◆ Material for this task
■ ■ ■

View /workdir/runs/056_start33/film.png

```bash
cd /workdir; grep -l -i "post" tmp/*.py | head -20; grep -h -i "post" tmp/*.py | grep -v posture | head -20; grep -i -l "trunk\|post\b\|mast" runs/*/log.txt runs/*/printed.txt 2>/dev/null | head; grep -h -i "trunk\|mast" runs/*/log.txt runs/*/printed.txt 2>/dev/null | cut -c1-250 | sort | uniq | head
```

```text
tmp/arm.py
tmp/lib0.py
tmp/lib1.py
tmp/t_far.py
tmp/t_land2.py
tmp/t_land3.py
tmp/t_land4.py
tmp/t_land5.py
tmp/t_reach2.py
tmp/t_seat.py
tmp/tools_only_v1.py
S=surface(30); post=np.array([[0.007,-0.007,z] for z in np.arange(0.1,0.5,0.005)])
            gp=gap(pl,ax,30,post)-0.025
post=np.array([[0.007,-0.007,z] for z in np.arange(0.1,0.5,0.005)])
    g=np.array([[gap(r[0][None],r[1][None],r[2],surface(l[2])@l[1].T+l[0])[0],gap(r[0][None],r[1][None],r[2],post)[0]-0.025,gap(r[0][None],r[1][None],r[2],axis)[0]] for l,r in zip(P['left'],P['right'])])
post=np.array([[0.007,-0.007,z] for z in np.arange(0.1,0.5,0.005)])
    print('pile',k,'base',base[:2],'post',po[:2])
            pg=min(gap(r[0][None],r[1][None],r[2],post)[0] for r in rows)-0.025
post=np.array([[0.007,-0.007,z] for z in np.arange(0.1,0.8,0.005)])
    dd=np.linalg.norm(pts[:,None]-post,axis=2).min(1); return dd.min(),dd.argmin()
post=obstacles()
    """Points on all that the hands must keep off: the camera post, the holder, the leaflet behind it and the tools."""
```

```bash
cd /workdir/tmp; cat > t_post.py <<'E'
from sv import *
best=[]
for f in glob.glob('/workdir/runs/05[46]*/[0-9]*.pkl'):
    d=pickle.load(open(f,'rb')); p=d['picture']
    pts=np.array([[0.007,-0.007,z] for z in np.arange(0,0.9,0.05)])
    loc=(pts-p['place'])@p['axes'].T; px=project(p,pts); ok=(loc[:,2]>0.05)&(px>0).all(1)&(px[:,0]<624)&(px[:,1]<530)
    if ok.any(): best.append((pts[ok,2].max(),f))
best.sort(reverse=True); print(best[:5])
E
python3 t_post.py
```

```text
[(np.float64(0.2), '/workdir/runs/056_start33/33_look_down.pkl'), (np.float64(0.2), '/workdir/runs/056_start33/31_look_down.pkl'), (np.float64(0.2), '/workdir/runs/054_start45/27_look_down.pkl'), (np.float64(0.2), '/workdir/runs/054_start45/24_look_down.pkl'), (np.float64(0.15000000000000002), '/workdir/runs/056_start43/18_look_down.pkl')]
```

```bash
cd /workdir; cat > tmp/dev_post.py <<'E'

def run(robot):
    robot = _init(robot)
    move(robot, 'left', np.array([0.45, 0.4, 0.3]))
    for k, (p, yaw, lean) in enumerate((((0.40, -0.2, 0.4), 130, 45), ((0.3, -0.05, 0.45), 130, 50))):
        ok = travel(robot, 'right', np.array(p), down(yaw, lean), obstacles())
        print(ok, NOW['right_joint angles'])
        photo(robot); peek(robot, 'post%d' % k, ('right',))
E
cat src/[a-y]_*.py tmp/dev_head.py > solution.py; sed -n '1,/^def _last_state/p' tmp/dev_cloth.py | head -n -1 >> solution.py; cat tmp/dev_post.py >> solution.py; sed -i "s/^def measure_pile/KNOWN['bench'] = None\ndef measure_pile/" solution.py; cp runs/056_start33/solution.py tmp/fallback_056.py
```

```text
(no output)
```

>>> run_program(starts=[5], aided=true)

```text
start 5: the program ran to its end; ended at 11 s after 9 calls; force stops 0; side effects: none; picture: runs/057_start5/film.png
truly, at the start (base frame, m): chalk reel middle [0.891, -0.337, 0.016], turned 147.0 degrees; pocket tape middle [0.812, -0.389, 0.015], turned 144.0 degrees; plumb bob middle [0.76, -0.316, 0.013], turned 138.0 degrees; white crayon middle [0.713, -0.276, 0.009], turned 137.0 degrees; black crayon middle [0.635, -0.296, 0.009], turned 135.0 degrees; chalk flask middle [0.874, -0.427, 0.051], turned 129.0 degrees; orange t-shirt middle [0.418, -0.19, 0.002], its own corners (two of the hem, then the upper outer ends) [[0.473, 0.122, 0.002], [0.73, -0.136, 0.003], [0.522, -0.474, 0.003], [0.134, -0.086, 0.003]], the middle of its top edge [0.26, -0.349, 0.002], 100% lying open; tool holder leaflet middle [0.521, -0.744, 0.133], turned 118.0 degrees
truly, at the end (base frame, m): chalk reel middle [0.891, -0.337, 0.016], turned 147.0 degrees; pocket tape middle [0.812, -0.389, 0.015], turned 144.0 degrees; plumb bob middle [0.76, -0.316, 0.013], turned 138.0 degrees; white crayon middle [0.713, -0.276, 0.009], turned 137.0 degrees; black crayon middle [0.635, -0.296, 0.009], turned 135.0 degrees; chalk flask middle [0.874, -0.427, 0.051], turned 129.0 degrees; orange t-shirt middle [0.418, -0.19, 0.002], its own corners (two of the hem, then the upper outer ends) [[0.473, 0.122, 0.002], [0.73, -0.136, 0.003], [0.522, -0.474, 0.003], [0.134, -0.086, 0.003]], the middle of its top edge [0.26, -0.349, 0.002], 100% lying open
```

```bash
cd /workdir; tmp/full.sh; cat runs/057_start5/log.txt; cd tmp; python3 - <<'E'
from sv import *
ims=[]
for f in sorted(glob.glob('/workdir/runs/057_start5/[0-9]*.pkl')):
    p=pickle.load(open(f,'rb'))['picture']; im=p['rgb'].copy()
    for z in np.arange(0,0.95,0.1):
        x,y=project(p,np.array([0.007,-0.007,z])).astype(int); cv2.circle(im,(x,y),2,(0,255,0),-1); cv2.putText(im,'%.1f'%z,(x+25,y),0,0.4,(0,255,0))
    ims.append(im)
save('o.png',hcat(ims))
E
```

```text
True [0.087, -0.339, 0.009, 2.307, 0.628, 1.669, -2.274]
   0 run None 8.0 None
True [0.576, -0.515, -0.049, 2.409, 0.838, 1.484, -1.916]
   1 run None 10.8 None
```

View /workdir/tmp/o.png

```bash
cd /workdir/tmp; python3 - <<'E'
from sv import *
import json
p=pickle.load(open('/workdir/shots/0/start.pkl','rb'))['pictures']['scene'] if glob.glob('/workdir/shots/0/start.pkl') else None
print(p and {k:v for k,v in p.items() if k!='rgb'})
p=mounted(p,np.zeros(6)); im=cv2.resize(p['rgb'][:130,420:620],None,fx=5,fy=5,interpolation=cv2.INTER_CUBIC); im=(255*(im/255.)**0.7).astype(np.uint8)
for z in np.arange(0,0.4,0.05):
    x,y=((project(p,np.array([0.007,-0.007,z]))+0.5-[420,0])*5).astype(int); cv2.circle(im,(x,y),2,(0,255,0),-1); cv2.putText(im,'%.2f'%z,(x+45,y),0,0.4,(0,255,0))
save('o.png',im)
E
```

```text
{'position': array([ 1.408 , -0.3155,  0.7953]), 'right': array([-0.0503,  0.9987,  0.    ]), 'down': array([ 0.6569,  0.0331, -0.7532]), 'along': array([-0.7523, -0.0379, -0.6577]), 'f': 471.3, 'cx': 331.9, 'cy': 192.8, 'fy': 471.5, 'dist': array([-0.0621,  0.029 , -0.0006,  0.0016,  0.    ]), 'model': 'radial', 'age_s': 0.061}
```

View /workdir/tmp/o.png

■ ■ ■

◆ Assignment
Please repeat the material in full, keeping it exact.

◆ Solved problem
View /workdir/runs/056_start33/film.png

```bash
cd /workdir; grep -l -i "post" tmp/*.py | head -20; grep -h -i "post" tmp/*.py | grep -v posture | head -20; grep -i -l "trunk\|post\b\|mast" runs/*/log.txt runs/*/printed.txt 2>/dev/null | head; grep -h -i "trunk\|mast" runs/*/log.txt runs/*/printed.txt 2>/dev/null | cut -c1-250 | sort | uniq | head
```

```text
tmp/arm.py
tmp/lib0.py
tmp/lib1.py
tmp/t_far.py
tmp/t_land2.py
tmp/t_land3.py
tmp/t_land4.py
tmp/t_land5.py
tmp/t_reach2.py
tmp/t_seat.py
tmp/tools_only_v1.py
S=surface(30); post=np.array([[0.007,-0.007,z] for z in np.arange(0.1,0.5,0.005)])
            gp=gap(pl,ax,30,post)-0.025
post=np.array([[0.007,-0.007,z] for z in np.arange(0.1,0.5,0.005)])
    g=np.array([[gap(r[0][None],r[1][None],r[2],surface(l[2])@l[1].T+l[0])[0],gap(r[0][None],r[1][None],r[2],post)[0]-0.025,gap(r[0][None],r[1][None],r[2],axis)[0]] for l,r in zip(P['left'],P['right'])])
post=np.array([[0.007,-0.007,z] for z in np.arange(0.1,0.5,0.005)])
    print('pile',k,'base',base[:2],'post',po[:2])
            pg=min(gap(r[0][None],r[1][None],r[2],post)[0] for r in rows)-0.025
post=np.array([[0.007,-0.007,z] for z in np.arange(0.1,0.8,0.005)])
    dd=np.linalg.norm(pts[:,None]-post,axis=2).min(1); return dd.min(),dd.argmin()
post=obstacles()
    """Points on all that the hands must keep off: the camera post, the holder, the leaflet behind it and the tools."""
```

```bash
cd /workdir/tmp; cat > t_post.py <<'E'
from sv import *
best=[]
for f in glob.glob('/workdir/runs/05[46]*/[0-9]*.pkl'):
    d=pickle.load(open(f,'rb')); p=d['picture']
    pts=np.array([[0.007,-0.007,z] for z in np.arange(0,0.9,0.05)])
    loc=(pts-p['place'])@p['axes'].T; px=project(p,pts); ok=(loc[:,2]>0.05)&(px>0).all(1)&(px[:,0]<624)&(px[:,1]<530)
    if ok.any(): best.append((pts[ok,2].max(),f))
best.sort(reverse=True); print(best[:5])
E
python3 t_post.py
```

```text
[(np.float64(0.2), '/workdir/runs/056_start33/33_look_down.pkl'), (np.float64(0.2), '/workdir/runs/056_start33/31_look_down.pkl'), (np.float64(0.2), '/workdir/runs/054_start45/27_look_down.pkl'), (np.float64(0.2), '/workdir/runs/054_start45/24_look_down.pkl'), (np.float64(0.15000000000000002), '/workdir/runs/056_start43/18_look_down.pkl')]
```

```bash
cd /workdir; cat > tmp/dev_post.py <<'E'

def run(robot):
    robot = _init(robot)
    move(robot, 'left', np.array([0.45, 0.4, 0.3]))
    for k, (p, yaw, lean) in enumerate((((0.40, -0.2, 0.4), 130, 45), ((0.3, -0.05, 0.45), 130, 50))):
        ok = travel(robot, 'right', np.array(p), down(yaw, lean), obstacles())
        print(ok, NOW['right_joint angles'])
        photo(robot); peek(robot, 'post%d' % k, ('right',))
E
cat src/[a-y]_*.py tmp/dev_head.py > solution.py; sed -n '1,/^def _last_state/p' tmp/dev_cloth.py | head -n -1 >> solution.py; cat tmp/dev_post.py >> solution.py; sed -i "s/^def measure_pile/KNOWN['bench'] = None\ndef measure_pile/" solution.py; cp runs/056_start33/solution.py tmp/fallback_056.py
```

```text
(no output)
```

>>> run_program(starts=[5], aided=true)

```text
start 5: the program ran to its end; ended at 11 s after 9 calls; force stops 0; side effects: none; picture: runs/057_start5/film.png
truly, at the start (base frame, m): chalk reel middle [0.891, -0.337, 0.016], turned 147.0 degrees; pocket tape middle [0.812, -0.389, 0.015], turned 144.0 degrees; plumb bob middle [0.76, -0.316, 0.013], turned 138.0 degrees; white crayon middle [0.713, -0.276, 0.009], turned 137.0 degrees; black crayon middle [0.635, -0.296, 0.009], turned 135.0 degrees; chalk flask middle [0.874, -0.427, 0.051], turned 129.0 degrees; orange t-shirt middle [0.418, -0.19, 0.002], its own corners (two of the hem, then the upper outer ends) [[0.473, 0.122, 0.002], [0.73, -0.136, 0.003], [0.522, -0.474, 0.003], [0.134, -0.086, 0.003]], the middle of its top edge [0.26, -0.349, 0.002], 100% lying open; tool holder leaflet middle [0.521, -0.744, 0.133], turned 118.0 degrees
truly, at the end (base frame, m): chalk reel middle [0.891, -0.337, 0.016], turned 147.0 degrees; pocket tape middle [0.812, -0.389, 0.015], turned 144.0 degrees; plumb bob middle [0.76, -0.316, 0.013], turned 138.0 degrees; white crayon middle [0.713, -0.276, 0.009], turned 137.0 degrees; black crayon middle [0.635, -0.296, 0.009], turned 135.0 degrees; chalk flask middle [0.874, -0.427, 0.051], turned 129.0 degrees; orange t-shirt middle [0.418, -0.19, 0.002], its own corners (two of the hem, then the upper outer ends) [[0.473, 0.122, 0.002], [0.73, -0.136, 0.003], [0.522, -0.474, 0.003], [0.134, -0.086, 0.003]], the middle of its top edge [0.26, -0.349, 0.002], 100% lying open
```

```bash
cd /workdir; tmp/full.sh; cat runs/057_start5/log.txt; cd tmp; python3 - <<'E'
from sv import *
ims=[]
for f in sorted(glob.glob('/workdir/runs/057_start5/[0-9]*.pkl')):
    p=pickle.load(open(f,'rb'))['picture']; im=p['rgb'].copy()
    for z in np.arange(0,0.95,0.1):
        x,y=project(p,np.array([0.007,-0.007,z])).astype(int); cv2.circle(im,(x,y),2,(0,255,0),-1); cv2.putText(im,'%.1f'%z,(x+25,y),0,0.4,(0,255,0))
    ims.append(im)
save('o.png',hcat(ims))
E
```

```text
True [0.087, -0.339, 0.009, 2.307, 0.628, 1.669, -2.274]
   0 run None 8.0 None
True [0.576, -0.515, -0.049, 2.409, 0.838, 1.484, -1.916]
   1 run None 10.8 None
```

View /workdir/tmp/o.png

```bash
cd /workdir/tmp; python3 - <<'E'
from sv import *
import json
p=pickle.load(open('/workdir/shots/0/start.pkl','rb'))['pictures']['scene'] if glob.glob('/workdir/shots/0/start.pkl') else None
print(p and {k:v for k,v in p.items() if k!='rgb'})
p=mounted(p,np.zeros(6)); im=cv2.resize(p['rgb'][:130,420:620],None,fx=5,fy=5,interpolation=cv2.INTER_CUBIC); im=(255*(im/255.)**0.7).astype(np.uint8)
for z in np.arange(0,0.4,0.05):
    x,y=((project(p,np.array([0.007,-0.007,z]))+0.5-[420,0])*5).astype(int); cv2.circle(im,(x,y),2,(0,255,0),-1); cv2.putText(im,'%.2f'%z,(x+45,y),0,0.4,(0,255,0))
save('o.png',im)
E
```

```text
{'position': array([ 1.408 , -0.3155,  0.7953]), 'right': array([-0.0503,  0.9987,  0.    ]), 'down': array([ 0.6569,  0.0331, -0.7532]), 'along': array([-0.7523, -0.0379, -0.6577]), 'f': 471.3, 'cx': 331.9, 'cy': 192.8, 'fy': 471.5, 'dist': array([-0.0621,  0.029 , -0.0006,  0.0016,  0.    ]), 'model': 'radial', 'age_s': 0.061}
```

View /workdir/tmp/o.png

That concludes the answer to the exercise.